There are a couple of standard ways of making the drink: you can either put some sort of high-proof alcohol in a glass and set it aflame, burning off most of the alcohol, and then add coffee, or you can start out with the coffee and add the alcohol (no fire involved), according to Una o Dos Copas.

A carajillo for courage

The flaming edition might also be referred to as a cremat or a rebentat in parts of Spain, per Una o Dos Copas. Often, sugar, citrus peel, and coffee beans are added. Other versions, like the carajillo poblano, are served cold and contain aromatics, like a cinnamon stick (via Directo al paladar). While carajillos may contain brandy, it's not the only spirit in play: Carajillos are made with a variety of liquors, including cognac and rum, not to mention regional varieties made with anise, mezcal, or a coffee liqueur (per The Yucatan Times and Nuvo).

In Catalonia, people tend to take their carajillos with rum, served in a tall glass. That rum could reflect the carajillo's possible origins; some speculate that the beverage began in Cuba while the island was still under Spanish rule: Allegedly, some genius decided to mix the famous local rum with the equally famous local coffee and serve it to local workers (or possibly, soldiers) to inject them with a little extra "coraje" (courage) for the long day ahead. This is where it purportedly gets its name (via Café Sabora and Nuvo). However, Nuvo has argued that the name likely comes from the exclamation "carajo," noting that the drink "can feel like a swift slap in the face—but in a sweet, energizing way." Another account suggests that it was first served to the working community in southern Spain to get laborers through the long, hot day.

The many layers of the carajillo

Due to the different densities of coffee and alcohol, the drink naturally displays a layered look, but some places take it a step further. In the Canary Islands the carajillo takes on another stripe by adding milk to the equation: Both regular and condensed milk are included in the tasty and photogenic beverage, which is call the "barraquito" (per Nuvo).

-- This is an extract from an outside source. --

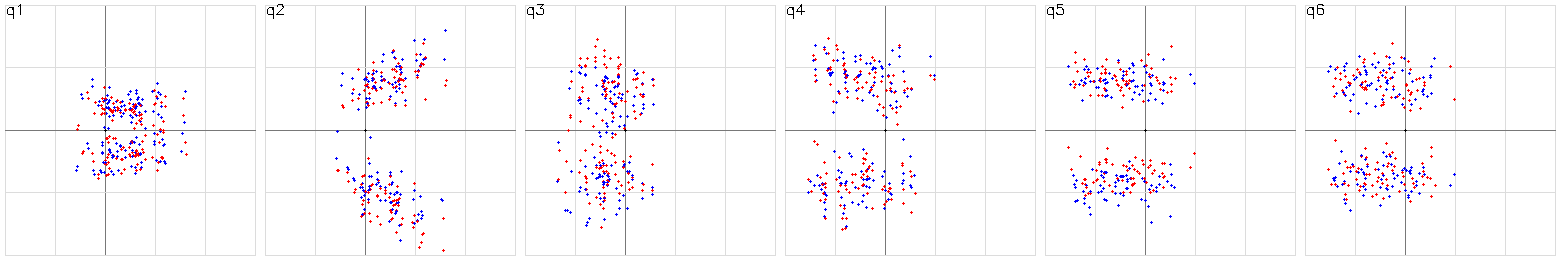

In Mexico, carajillos frequently include a shot of Licor 43, a secret-recipe liqueur with strong vanilla notes (per Piloncillo y vainilla and Mexican Food Journal). But while some carajillos are spiked with just one type of alcohol, other variations double the fun by including both Licor 43 and mezcal or tequila (per Ilegal Mezcal and "The Art of Drinking"). And while the most traditional carajillo is a hot coffee beverage, both hot and iced versions of the drink are now readily available, which is good news when the temperatures soar. A cold carajillo makes for a refreshing and relaxing pick me up on a hot summer day and provides a more cocktail-like beverage experience than its steamy counterpart.

The carajillo proves, yet again, that coffee is a great starting point for an array of great flavor options, with or without alcohol.